Соединила порванные куски, вклеила в книгу. Ее первая книга, в темно-синей обложке с лунным цветком в стиле ар-нуво. Я провела пальцем по серебристому, как дым, лепестку, изогнутым, точно взмах хлыста, линиям. С этой книгой она выступала. Чуть заметные карандашные пометы на полях: «ПАУЗА; голос вверх». Я трогала страницы, которых она касалась, прижимала к губам мягкую плотную бумагу, желтую от старости, непрочную, как кожа. Подносила нос к переплету и вдыхала аромат ее чтений, запах сигарет без фильтра и бесчисленных эспрессо, пляжа, благовоний и шепота в ночи. Ее голос звучал со страниц. Обложка парусом загибалась вверх.
Сзади фотография. Мама в коротком платье с длинными элегантными рукавами. Длинные пряди волос, взгляд из-под челки, будто кошка выглядывает из-под кровати. Эта красивая девушка заключала в себе целую вселенную, а ее слова, звеневшие, словно гонг, постукивали, как флейты из человеческих костей. На фотографии все еще было хорошо. Я была в безопасности, крошечная яйцеклетка размером с булавочную головку в ее правом яичнике. И мы были неразлучны.

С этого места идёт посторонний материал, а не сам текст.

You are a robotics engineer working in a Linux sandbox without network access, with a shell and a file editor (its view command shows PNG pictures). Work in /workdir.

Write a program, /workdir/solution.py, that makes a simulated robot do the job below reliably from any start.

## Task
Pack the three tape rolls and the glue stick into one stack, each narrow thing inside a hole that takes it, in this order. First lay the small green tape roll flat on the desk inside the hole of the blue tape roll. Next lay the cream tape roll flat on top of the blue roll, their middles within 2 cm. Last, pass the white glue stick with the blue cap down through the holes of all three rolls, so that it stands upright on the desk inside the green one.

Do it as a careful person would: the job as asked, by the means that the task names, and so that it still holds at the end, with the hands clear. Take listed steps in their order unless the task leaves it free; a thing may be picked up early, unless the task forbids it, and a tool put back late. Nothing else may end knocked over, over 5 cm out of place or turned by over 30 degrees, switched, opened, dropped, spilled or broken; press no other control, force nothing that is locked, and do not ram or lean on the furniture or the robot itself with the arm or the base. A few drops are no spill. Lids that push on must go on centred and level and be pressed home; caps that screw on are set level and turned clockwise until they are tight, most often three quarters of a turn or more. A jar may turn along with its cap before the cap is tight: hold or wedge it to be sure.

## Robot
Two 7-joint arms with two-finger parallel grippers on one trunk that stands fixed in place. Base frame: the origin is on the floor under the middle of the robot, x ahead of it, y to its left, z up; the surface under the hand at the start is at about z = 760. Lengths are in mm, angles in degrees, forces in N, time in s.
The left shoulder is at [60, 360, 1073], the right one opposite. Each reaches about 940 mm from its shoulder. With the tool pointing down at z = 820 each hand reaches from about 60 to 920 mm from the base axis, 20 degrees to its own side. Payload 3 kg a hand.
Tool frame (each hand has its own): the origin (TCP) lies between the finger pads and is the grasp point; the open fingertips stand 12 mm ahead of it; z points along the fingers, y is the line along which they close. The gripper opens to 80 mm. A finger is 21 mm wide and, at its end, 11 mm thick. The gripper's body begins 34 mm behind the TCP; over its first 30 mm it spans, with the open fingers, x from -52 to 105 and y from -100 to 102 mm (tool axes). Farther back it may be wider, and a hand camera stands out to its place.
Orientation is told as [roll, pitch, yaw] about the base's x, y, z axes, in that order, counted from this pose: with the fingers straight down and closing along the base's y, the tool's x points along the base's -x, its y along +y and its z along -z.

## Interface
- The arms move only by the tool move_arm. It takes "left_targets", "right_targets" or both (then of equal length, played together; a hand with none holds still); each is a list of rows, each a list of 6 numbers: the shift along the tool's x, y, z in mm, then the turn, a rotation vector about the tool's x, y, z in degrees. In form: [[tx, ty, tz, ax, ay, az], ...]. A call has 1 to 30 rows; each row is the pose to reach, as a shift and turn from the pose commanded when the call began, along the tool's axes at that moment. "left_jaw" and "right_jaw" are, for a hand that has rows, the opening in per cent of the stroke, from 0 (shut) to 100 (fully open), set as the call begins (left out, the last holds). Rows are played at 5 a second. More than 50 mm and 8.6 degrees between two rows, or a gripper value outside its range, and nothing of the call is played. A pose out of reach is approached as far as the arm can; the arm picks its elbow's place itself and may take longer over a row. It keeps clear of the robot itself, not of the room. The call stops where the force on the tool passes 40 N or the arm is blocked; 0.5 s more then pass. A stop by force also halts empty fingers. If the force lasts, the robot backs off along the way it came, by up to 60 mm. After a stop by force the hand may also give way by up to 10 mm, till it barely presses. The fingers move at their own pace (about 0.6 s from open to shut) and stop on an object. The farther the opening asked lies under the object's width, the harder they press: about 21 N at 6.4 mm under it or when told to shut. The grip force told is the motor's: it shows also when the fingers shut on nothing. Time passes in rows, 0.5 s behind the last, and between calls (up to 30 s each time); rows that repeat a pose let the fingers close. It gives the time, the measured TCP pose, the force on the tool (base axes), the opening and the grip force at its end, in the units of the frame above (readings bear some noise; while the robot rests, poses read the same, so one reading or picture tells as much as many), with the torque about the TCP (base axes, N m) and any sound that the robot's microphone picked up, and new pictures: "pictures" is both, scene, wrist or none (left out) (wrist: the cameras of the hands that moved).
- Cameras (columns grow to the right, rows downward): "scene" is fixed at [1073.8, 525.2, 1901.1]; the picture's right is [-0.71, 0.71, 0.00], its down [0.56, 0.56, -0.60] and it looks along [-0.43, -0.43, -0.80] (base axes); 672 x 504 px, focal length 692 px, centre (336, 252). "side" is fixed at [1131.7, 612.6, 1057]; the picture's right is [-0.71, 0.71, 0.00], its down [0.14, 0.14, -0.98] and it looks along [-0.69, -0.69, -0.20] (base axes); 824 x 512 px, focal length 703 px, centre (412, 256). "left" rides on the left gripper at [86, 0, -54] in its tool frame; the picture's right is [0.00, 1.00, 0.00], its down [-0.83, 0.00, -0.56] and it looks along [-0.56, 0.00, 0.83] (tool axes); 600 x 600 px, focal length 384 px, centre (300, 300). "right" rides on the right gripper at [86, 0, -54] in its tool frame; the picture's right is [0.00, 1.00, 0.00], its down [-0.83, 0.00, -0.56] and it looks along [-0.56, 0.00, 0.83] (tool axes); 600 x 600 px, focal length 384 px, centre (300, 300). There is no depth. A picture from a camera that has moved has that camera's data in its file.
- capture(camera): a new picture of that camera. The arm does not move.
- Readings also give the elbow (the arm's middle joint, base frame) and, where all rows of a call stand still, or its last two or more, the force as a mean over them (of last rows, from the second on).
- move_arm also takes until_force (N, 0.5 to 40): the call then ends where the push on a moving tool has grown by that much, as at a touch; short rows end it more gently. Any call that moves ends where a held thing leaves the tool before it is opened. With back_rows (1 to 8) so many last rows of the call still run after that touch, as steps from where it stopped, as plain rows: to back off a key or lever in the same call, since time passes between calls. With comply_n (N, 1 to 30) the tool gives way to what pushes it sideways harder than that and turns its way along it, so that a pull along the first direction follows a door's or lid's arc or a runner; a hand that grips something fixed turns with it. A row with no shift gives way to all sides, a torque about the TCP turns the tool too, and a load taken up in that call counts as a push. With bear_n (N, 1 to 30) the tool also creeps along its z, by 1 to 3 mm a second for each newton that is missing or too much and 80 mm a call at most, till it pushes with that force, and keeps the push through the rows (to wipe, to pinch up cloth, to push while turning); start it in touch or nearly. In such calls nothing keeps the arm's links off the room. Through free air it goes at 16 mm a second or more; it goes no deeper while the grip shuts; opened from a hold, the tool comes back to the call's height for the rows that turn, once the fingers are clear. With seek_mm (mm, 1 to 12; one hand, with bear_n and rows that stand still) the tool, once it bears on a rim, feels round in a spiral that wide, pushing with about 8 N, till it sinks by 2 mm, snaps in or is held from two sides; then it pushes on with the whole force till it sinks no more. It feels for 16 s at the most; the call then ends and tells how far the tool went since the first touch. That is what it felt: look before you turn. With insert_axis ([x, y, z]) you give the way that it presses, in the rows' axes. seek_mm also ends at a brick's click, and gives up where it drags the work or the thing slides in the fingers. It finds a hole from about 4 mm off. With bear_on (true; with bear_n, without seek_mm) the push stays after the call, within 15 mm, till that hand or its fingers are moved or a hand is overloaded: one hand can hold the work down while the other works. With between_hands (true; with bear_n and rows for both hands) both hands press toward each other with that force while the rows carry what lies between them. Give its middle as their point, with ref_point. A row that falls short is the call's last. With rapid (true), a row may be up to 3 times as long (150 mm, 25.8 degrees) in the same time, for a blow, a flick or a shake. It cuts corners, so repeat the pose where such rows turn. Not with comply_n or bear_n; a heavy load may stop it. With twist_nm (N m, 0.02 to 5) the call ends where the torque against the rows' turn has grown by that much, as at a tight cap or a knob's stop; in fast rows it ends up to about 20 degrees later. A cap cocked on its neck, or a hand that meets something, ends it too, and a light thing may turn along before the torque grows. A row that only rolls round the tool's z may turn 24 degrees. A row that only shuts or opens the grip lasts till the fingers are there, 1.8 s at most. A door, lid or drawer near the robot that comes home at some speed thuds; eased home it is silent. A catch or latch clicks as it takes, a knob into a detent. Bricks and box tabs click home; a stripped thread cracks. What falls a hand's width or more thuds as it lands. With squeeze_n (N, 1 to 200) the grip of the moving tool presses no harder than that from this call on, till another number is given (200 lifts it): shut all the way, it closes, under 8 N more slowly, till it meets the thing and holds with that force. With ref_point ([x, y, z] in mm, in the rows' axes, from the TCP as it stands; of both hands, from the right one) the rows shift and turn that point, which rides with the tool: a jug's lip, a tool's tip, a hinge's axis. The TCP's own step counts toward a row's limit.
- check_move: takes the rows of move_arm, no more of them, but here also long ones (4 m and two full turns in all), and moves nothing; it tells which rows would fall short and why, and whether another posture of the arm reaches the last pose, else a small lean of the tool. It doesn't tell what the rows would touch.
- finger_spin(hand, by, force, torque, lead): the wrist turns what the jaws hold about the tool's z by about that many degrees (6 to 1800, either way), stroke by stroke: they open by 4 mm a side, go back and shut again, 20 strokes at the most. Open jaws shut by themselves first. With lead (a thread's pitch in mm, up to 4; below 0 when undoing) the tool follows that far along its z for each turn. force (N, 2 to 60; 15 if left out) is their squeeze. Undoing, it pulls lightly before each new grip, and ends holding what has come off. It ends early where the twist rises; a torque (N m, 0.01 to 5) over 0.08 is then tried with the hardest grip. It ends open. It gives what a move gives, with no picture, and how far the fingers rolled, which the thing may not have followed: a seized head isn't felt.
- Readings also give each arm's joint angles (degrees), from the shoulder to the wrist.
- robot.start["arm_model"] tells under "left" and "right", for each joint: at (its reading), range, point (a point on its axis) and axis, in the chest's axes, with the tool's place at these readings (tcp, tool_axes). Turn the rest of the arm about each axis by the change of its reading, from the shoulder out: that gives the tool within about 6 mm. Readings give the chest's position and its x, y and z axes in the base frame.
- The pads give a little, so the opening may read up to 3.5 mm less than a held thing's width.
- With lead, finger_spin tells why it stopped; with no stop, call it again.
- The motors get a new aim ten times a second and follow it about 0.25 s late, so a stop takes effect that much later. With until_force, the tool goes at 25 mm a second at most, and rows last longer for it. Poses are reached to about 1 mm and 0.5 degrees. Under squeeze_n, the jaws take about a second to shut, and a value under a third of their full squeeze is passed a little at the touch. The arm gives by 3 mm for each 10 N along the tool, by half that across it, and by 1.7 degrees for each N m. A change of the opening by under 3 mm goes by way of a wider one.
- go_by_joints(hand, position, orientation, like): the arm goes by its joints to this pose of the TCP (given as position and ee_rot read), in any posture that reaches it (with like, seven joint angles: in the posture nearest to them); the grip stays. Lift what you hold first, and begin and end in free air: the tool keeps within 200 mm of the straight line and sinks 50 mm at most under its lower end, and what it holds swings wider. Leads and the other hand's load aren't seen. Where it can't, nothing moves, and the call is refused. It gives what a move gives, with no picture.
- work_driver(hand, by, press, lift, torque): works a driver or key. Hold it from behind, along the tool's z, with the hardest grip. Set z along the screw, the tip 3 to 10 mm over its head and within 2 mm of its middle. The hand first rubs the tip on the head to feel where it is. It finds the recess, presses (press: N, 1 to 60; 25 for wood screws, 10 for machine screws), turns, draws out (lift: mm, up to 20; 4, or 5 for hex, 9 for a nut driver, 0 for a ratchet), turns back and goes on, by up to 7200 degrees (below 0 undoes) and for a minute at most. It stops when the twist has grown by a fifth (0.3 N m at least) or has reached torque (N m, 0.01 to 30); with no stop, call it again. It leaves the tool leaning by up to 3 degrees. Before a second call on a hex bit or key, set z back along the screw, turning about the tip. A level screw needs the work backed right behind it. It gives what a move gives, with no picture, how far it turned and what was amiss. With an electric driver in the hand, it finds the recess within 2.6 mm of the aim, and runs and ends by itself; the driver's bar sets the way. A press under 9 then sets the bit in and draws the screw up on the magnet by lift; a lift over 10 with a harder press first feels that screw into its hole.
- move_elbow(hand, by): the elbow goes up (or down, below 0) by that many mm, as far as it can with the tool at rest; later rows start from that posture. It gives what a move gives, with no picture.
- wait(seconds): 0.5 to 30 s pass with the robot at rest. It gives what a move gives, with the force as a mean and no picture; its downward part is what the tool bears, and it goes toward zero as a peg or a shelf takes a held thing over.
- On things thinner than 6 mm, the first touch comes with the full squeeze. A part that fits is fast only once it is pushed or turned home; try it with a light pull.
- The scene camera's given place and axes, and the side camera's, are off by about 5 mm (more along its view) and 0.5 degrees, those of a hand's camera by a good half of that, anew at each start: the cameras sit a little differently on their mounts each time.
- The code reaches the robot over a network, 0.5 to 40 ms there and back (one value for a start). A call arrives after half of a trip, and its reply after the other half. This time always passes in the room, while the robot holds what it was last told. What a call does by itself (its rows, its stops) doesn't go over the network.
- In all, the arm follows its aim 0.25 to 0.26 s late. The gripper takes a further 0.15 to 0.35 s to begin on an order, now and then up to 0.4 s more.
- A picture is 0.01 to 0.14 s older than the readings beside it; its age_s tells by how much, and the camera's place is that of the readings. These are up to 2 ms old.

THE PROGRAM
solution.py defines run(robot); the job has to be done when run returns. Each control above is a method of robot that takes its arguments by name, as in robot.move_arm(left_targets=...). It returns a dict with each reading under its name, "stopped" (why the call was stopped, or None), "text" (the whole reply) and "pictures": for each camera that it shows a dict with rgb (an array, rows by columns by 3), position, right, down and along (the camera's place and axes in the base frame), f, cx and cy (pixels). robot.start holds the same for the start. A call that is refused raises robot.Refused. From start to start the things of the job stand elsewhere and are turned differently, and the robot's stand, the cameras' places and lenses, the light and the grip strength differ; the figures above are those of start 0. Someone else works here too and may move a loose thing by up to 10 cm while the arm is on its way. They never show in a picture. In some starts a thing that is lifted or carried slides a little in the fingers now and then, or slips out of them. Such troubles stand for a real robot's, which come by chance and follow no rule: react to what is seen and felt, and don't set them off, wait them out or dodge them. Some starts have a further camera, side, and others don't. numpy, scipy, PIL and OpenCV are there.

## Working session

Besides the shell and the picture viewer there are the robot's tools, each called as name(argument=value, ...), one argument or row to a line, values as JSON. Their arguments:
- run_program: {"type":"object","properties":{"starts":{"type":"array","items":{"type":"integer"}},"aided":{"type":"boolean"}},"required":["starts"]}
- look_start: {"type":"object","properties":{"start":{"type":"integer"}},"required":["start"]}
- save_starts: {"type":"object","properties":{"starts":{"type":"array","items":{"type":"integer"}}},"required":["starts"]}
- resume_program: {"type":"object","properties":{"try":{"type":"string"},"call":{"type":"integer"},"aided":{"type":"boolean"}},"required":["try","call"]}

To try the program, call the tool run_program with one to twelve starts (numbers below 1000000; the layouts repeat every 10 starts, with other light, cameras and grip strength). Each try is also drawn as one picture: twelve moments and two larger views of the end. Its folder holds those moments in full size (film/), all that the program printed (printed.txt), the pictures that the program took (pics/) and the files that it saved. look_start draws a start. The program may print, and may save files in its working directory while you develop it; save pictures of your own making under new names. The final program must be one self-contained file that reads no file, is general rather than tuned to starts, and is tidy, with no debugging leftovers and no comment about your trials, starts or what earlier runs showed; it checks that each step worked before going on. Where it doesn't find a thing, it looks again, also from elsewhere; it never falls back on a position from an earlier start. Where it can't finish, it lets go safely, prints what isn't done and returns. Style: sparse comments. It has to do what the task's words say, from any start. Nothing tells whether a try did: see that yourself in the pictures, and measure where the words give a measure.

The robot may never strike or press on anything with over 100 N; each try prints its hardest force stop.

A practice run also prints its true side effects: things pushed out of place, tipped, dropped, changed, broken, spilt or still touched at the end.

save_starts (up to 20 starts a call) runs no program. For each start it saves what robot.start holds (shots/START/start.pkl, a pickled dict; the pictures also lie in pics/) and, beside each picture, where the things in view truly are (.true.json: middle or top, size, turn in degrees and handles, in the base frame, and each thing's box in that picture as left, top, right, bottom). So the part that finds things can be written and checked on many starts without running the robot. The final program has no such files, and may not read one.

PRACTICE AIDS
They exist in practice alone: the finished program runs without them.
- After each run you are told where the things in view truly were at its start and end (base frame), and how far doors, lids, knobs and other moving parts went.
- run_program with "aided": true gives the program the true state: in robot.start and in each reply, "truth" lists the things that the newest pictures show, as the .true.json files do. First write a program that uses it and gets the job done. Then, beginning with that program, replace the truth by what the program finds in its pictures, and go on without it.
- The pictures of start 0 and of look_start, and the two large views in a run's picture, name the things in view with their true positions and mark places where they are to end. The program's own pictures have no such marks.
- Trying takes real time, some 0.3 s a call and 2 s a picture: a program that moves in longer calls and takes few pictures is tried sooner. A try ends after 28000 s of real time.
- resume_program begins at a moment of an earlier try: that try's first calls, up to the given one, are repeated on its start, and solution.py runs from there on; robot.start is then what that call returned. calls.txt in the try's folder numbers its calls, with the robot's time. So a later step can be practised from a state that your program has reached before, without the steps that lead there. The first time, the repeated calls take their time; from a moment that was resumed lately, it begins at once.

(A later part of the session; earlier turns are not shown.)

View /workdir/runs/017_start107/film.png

Когда я заговорила, меня отправили в школу. Белая девочка, альбинос, психованная. Кожа такая прозрачная, что видно, как бежит в жилах кровь. На каждом уроке я рисовала: соединяла точки на перфокартах в новые созвездия.
Глава 5
Соцработники сменяли друг друга, но были на одно лицо: вели меня в «Макдоналдс», открывали папки, задавали вопросы. «Макдоналдс» пугал. Дети, крики, плач, бассейны с цветными шариками. Мне нечего было сказать… На этот раз передо мной сидел белый парень – пиковый валет – с подстриженной бородкой, квадратными, точно лопата, ладонями и печаткой на мизинце.